Outside of aviation in which trade finance is common, it appears that the majority of this form of financing will be limited to the energy space across MENA.

Trade finance has usually taken place in the energy and natural resources space across the region in the past, and has not been particularly prevalent in other sectors mainly because the region historically borrowed on an unsecured basis.

“Pre-export finance tends to be present in the energy and natural resources sectors across MENA because these sectors are generally more liquidity-hungry – and liquidity for borrowers in this space tends to expire sooner than for other borrowers coming to the market for smaller amounts on a less frequent basis,” Vozianov said.

Alongside increased demand for trade and pre-export finance facilities from MENA-based issuers, there is likely to be increased demand for participating in such transactions from lenders.

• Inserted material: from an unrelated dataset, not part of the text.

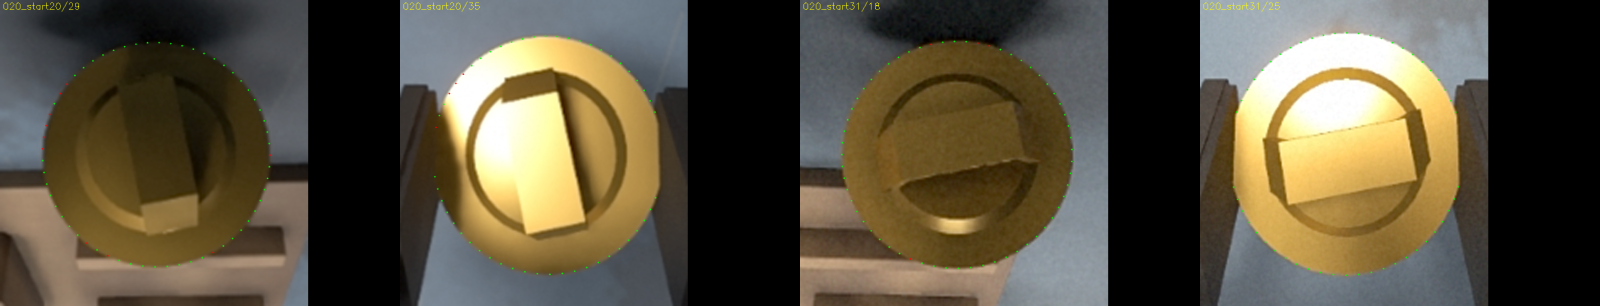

Both the Egyptian EEHC energy deal and PDO’s facilities were heavily oversubscribed by consortiums of banks, and in the case of the latter included 46 lenders from across the globe.

“We are likely to see increased participation in pre-export finance facilities from both international and local lenders in the MENA region concerning trade financing going forward,” noted Vozianov.

He added that by applying the pre-export finance format onto a deal arguably allows for a wider banking audience to take part in the facility – which is why pre-export finance came onto the scene in the MENA region in the first place.

The banker added that they were working on 3 ECA deals as well as the pre-export finance transactions – one of which was of significant size.

Vozianov noted that these forms of financing have the potential to increase liquidity across the region, making them ideal instruments for environments with pressured finances.